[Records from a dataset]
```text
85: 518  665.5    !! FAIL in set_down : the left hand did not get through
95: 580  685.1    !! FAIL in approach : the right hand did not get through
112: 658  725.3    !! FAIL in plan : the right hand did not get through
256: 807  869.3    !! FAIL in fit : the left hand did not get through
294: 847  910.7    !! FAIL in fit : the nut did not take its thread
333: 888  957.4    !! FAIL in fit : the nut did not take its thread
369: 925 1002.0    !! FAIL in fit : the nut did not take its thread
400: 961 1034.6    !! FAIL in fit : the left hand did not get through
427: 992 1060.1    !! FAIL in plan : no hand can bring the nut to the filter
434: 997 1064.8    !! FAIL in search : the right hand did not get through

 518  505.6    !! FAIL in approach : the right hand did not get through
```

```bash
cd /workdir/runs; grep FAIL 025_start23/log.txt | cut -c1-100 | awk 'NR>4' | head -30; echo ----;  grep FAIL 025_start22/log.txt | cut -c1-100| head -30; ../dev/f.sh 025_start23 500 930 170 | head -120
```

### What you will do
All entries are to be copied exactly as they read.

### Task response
```text
85: 518  665.5    !! FAIL in set_down : the left hand did not get through
95: 580  685.1    !! FAIL in approach : the right hand did not get through
112: 658  725.3    !! FAIL in plan : the right hand did not get through
256: 807  869.3    !! FAIL in fit : the left hand did not get through
294: 847  910.7    !! FAIL in fit : the nut did not take its thread
333: 888  957.4    !! FAIL in fit : the nut did not take its thread
369: 925 1002.0    !! FAIL in fit : the nut did not take its thread
400: 961 1034.6    !! FAIL in fit : the left hand did not get through
427: 992 1060.1    !! FAIL in plan : no hand can bring the nut to the filter
434: 997 1064.8    !! FAIL in search : the right hand did not get through

 518  505.6    !! FAIL in approach : the right hand did not get through
```

```bash
cd /workdir/runs; grep FAIL 025_start23/log.txt | cut -c1-100 | awk 'NR>4' | head -30; echo ----;  grep FAIL 025_start22/log.txt | cut -c1-100| head -30; ../dev/f.sh 025_start23 500 930 170 | head -120
```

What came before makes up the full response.